Quando il campo diventa schermo: il videomapping come nuova visual communication nello sport
Gli impianti sportivi non sono più “solo” luoghi dove si gioca: sono spazi di intrattenimento, community e contenuto. L’esperienza in arena inizia prima della palla a due, continua negli intervalli e vive anche dopo, sui social e nei contenuti video. In questo scenario la visual communication non è un elemento accessorio: è uno strumento di regia dell’attenzione, di storytelling e di valorizzazione commerciale.

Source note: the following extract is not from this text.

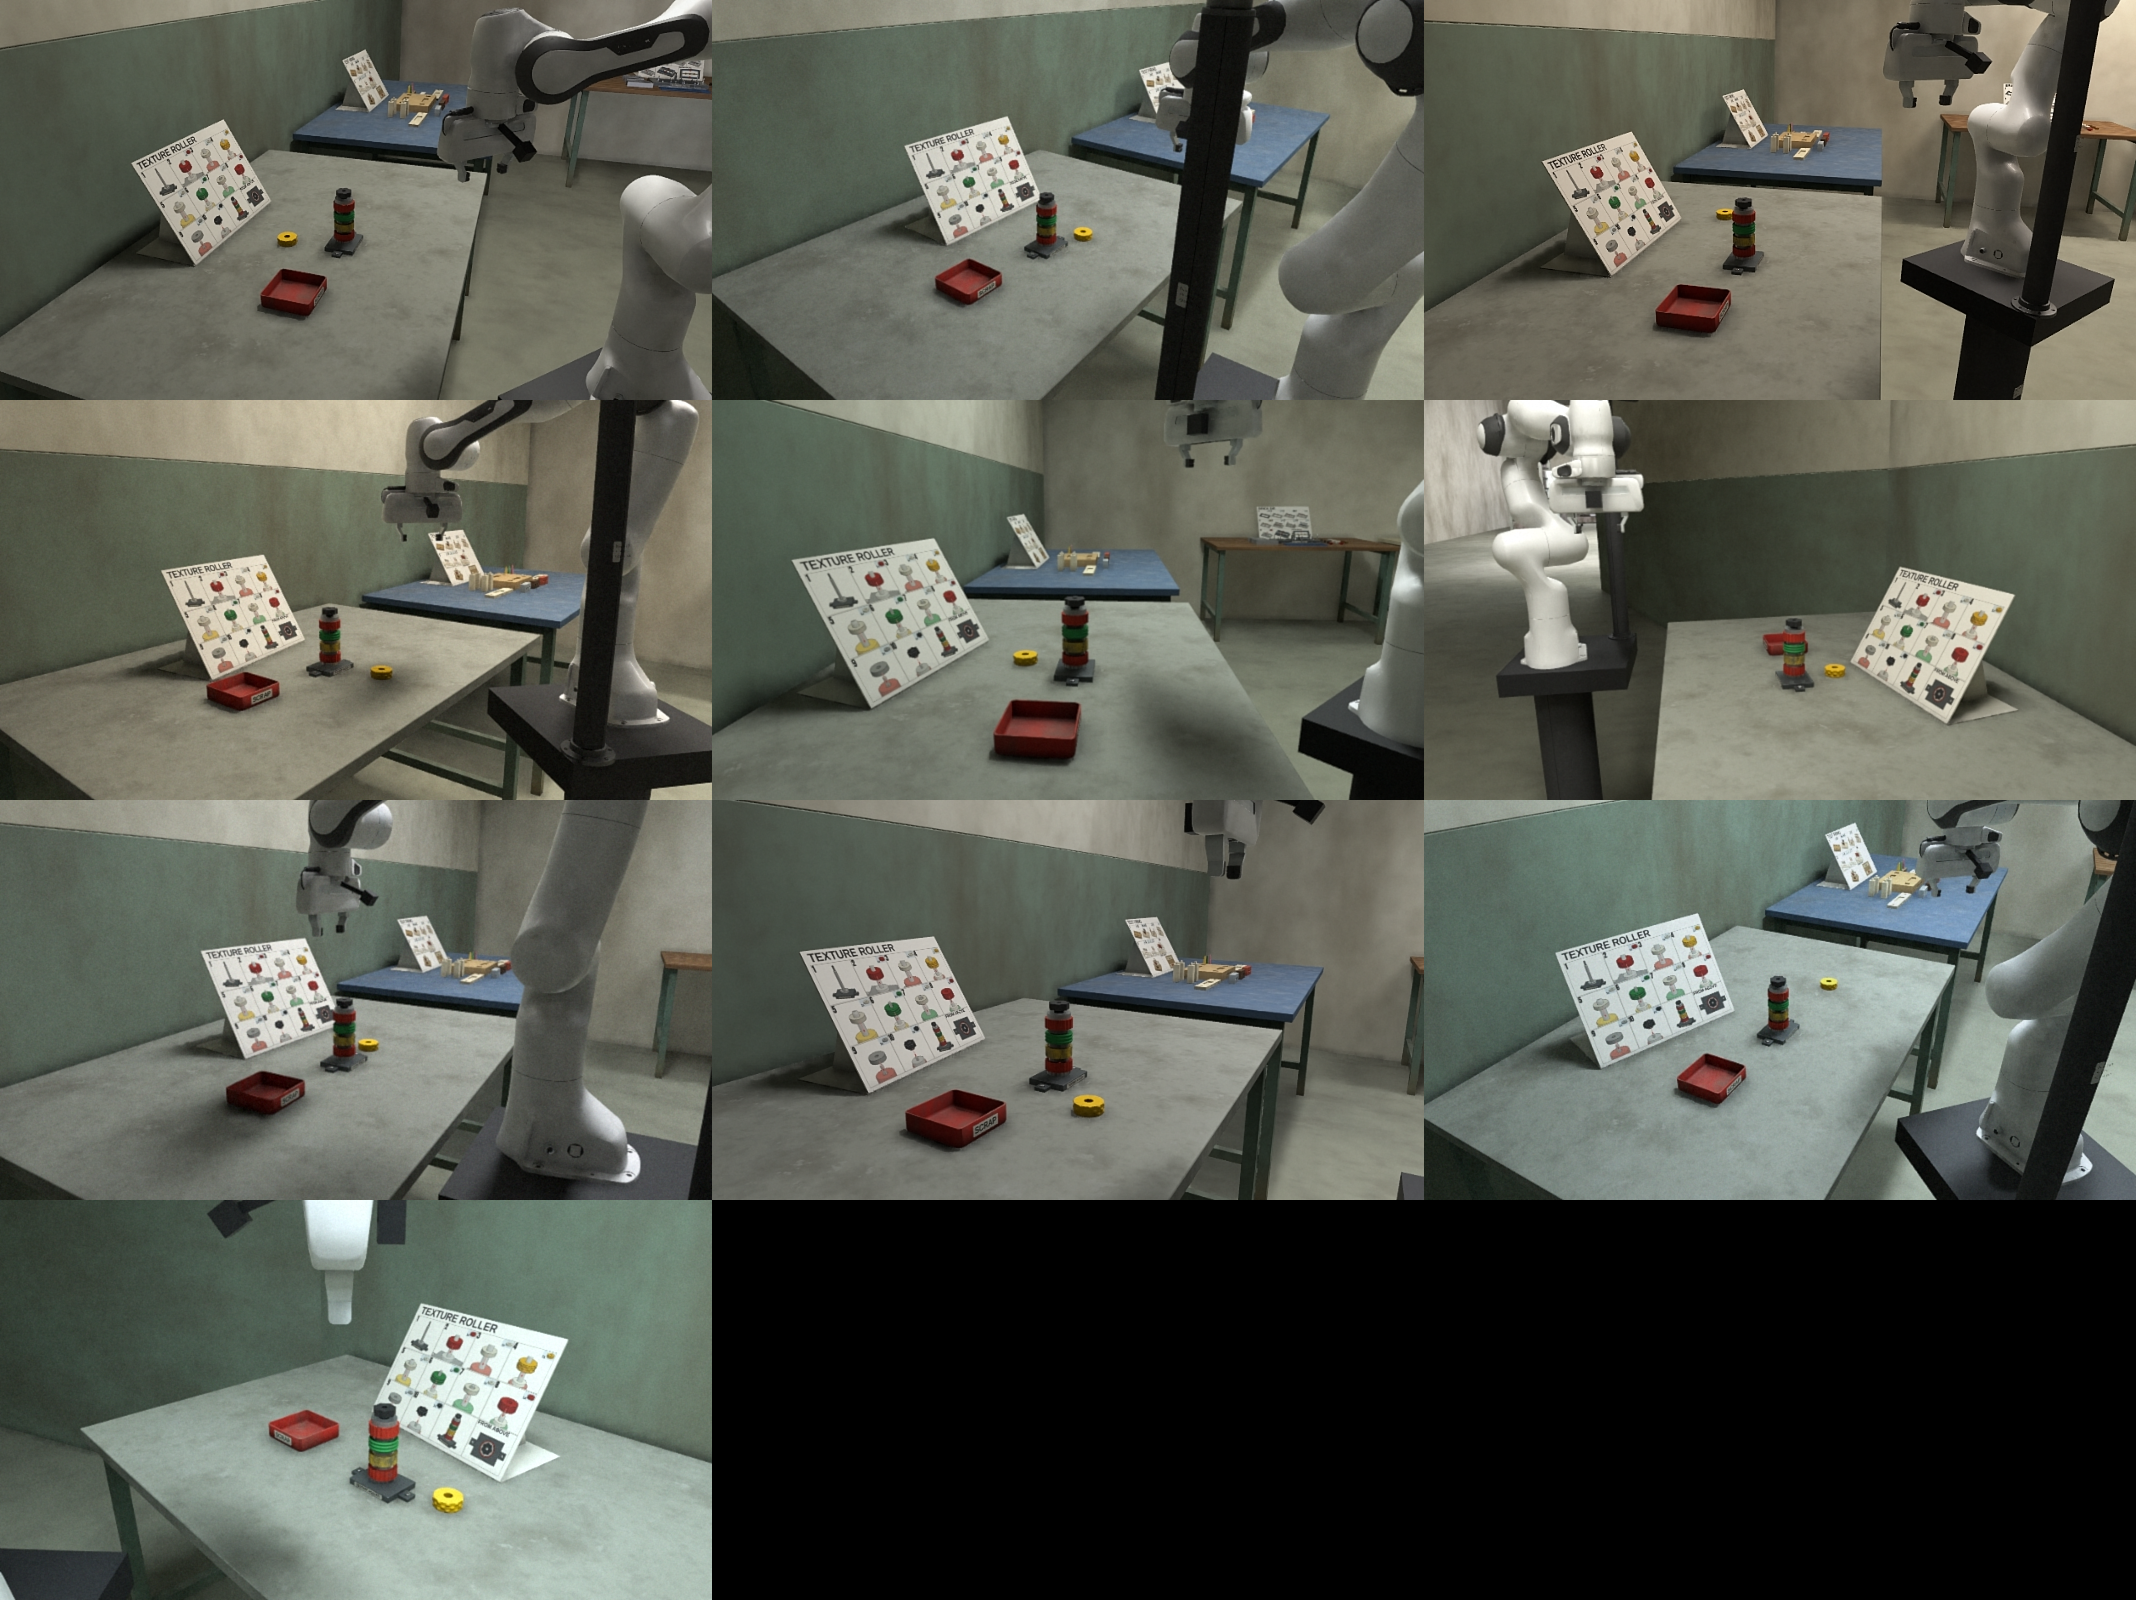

Un esempio concreto arriva dal videomapping realizzato per Derthona Basket / Cittadella dello Sport Tortona, un progetto che trasforma “magicamente” il campo da gioco in uno schermo immersivo su cui proiettare contenuti ad alto impatto.
Il caso Derthona Basket: perché il videomapping funziona (quando ha un obiettivo chiaro)
Nel video emerge un punto centrale: il valore non sta nella tecnologia in sé, ma nel perché la si usa.
Marco Recchia descrive il progetto come il risultato di mesi di lavoro e come un intervento pensato per rendere “spettacolare” la comunicazione della squadra e della Cittadella, un impianto con respiro ampio e vocazione anche per eventi e spettacoli.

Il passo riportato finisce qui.